Ancient Greeks produced influential pieces of literature in philosophy, history, politics, science, and the arts.
Date: Eighth century b. c.e.,
Category: Literature
Summary The mysterious peoples who migrated into Greece and the eastern Mediterranean islands in prehistoric times spoke an Indo-European language with many non-Indo-European words. By the fourteenth century b. c.e. the Mycenaeans of Crete were using a script, now called Linear B, to record administrative business in an early form of Greek. However, this wealthy Minoan culture (named after the mythic King Minos) fell into decline, and with it, the art of writing lapsed for centuries.

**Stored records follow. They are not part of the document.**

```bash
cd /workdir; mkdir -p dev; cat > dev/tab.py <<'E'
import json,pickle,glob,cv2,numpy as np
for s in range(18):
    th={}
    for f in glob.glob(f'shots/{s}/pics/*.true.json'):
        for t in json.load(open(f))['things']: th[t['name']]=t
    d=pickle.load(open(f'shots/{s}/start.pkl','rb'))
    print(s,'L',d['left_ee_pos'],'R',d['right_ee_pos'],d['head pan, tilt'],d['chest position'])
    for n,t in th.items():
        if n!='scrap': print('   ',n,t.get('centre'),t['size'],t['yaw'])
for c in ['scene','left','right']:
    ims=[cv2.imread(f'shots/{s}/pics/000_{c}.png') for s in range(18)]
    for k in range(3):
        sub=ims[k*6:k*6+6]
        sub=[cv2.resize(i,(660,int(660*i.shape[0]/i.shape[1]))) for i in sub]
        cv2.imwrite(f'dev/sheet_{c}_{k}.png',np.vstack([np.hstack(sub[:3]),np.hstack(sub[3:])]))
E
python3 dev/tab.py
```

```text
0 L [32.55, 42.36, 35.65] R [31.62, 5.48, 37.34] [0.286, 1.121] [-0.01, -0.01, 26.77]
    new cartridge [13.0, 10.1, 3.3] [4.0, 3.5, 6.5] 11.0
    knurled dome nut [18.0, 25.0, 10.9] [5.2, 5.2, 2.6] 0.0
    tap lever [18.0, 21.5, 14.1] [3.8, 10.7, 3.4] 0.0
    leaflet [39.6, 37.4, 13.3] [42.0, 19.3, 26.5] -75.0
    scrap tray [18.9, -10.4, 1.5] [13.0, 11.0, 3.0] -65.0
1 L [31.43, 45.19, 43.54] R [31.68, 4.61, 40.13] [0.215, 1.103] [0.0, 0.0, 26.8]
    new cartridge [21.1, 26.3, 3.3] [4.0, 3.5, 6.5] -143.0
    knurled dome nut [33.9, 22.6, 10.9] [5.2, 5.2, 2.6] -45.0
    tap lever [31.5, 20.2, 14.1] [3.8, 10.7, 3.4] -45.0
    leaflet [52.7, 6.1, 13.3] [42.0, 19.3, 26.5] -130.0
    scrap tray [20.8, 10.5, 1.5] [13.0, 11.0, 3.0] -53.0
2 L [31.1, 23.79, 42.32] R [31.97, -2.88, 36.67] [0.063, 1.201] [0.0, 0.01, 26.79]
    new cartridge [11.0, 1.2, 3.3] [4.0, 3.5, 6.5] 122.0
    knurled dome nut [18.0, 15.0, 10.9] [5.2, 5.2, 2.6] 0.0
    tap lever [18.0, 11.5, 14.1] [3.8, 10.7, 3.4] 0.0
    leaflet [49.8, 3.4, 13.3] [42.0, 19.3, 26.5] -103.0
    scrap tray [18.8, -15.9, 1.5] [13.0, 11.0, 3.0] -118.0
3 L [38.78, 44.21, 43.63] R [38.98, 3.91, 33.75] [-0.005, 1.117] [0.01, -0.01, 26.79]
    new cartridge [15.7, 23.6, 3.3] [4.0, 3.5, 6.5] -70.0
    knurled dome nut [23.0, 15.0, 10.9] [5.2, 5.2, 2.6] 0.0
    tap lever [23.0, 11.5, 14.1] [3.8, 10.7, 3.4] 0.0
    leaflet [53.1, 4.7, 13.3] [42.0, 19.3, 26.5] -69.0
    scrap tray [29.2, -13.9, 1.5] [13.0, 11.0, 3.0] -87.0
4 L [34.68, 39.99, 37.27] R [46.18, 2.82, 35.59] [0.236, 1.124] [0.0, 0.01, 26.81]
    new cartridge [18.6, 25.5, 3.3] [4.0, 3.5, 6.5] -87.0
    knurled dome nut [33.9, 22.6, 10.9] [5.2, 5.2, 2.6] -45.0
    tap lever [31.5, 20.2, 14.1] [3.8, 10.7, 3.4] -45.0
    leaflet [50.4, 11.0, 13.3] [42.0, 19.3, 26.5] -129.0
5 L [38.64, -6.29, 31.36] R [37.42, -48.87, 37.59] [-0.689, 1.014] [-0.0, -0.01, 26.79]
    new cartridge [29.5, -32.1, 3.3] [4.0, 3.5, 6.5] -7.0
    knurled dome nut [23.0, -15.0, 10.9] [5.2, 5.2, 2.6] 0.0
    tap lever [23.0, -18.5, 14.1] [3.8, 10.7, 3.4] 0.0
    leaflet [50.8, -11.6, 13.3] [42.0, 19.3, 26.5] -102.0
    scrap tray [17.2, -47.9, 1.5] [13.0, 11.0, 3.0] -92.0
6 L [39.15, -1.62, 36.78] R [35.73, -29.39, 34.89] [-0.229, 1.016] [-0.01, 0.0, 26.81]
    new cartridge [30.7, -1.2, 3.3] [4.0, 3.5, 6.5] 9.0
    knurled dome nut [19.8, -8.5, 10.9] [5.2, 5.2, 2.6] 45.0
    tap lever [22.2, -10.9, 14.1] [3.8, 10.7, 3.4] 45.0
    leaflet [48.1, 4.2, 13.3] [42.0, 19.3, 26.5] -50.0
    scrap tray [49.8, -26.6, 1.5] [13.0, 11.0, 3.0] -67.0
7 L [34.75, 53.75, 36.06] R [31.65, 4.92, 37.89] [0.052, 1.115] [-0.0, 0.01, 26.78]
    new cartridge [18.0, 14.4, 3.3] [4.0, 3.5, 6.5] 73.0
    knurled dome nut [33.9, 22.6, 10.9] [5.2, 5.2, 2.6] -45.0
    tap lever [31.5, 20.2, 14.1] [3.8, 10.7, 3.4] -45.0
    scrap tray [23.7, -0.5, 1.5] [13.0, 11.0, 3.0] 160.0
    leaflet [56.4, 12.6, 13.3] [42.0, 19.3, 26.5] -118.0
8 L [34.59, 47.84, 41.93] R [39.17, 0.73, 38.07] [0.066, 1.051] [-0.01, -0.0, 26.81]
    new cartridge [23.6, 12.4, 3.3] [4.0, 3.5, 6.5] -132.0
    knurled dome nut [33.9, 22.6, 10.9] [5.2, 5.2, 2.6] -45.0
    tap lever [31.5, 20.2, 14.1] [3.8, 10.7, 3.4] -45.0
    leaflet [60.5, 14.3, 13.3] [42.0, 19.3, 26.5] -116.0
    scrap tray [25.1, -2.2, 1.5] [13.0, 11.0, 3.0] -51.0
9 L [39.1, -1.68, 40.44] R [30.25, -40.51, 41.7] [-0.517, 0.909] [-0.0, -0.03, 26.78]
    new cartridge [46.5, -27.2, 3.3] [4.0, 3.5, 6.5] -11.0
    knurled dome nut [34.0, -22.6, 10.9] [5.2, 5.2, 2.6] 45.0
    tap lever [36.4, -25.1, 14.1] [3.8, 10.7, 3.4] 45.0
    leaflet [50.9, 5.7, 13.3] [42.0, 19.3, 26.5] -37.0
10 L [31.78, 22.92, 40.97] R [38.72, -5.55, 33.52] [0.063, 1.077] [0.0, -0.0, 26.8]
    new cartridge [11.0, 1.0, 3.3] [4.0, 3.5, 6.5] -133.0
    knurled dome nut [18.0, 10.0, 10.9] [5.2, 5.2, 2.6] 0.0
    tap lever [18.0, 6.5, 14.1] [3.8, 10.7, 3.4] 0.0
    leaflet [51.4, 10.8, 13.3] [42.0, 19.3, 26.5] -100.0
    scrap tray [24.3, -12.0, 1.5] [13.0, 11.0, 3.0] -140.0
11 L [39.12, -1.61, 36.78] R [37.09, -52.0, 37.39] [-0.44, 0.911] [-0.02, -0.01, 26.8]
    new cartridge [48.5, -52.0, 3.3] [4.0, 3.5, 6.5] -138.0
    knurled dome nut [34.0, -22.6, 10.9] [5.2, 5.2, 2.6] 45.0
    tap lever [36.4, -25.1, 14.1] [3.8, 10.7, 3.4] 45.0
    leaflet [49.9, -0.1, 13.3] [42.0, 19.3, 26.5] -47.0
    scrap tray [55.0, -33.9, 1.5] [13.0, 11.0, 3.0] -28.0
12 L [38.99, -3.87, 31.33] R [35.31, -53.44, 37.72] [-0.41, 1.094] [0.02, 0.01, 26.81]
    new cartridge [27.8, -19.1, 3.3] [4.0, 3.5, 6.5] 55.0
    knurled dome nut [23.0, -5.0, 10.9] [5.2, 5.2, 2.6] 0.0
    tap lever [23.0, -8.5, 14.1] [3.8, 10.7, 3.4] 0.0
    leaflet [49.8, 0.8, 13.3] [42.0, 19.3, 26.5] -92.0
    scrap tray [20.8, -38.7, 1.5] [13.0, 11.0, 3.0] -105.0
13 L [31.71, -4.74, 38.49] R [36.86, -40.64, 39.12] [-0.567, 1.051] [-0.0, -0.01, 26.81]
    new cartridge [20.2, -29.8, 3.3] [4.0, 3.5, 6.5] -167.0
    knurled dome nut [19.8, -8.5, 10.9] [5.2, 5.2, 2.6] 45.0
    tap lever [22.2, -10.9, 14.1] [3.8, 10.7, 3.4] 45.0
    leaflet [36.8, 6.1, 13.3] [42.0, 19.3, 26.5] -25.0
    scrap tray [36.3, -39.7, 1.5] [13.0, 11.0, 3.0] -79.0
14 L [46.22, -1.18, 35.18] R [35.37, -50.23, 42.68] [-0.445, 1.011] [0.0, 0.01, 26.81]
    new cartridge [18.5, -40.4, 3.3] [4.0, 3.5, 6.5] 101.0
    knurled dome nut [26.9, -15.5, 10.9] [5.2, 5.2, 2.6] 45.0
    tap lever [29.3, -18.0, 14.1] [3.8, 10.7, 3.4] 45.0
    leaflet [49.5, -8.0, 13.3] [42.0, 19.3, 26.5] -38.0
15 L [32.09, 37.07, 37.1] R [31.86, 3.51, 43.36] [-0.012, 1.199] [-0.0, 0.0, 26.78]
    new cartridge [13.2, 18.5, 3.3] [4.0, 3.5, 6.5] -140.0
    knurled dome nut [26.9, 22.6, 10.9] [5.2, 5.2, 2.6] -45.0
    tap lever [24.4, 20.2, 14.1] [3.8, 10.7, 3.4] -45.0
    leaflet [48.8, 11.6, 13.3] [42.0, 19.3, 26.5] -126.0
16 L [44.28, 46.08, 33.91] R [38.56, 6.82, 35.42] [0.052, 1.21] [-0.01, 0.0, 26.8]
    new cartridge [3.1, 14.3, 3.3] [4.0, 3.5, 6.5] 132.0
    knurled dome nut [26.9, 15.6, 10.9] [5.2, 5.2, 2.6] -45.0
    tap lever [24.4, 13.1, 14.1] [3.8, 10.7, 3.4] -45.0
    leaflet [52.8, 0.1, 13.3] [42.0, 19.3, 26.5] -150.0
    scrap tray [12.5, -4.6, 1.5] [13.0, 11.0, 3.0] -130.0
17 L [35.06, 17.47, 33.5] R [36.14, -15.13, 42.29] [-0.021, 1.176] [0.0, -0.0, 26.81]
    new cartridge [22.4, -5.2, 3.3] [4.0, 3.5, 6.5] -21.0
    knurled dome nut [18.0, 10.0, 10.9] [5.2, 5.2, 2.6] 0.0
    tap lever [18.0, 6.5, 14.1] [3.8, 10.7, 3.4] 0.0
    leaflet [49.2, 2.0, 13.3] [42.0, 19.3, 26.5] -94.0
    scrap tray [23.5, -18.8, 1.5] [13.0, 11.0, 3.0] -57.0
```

At the beginning of the eighth century b. c.e., there was a rebirth of learning and the arts, among them the use of an alphabet borrowed from the Phoenicians. It was then that the poet Homer, drawing on stories about the twelfth century b. c.e. Trojan War, composed the two most influential epics of the Western literary tradition. Preserving elements of the oral-formulaic style of their sources, the Iliad (c. 750 b. c.e.; English translation, 1611) recounts the fall of Troy to a confederation of Greek armies, and the Odyssey (c. 725 b. c.e.; English translation, 1614) follows the ten-year struggle of one band of warriors to return home to Greece. The Homeric epics, like the epics of India, became the basis for aristocratic education, teaching a code of conduct as well as presenting stories about the relations between humans and gods.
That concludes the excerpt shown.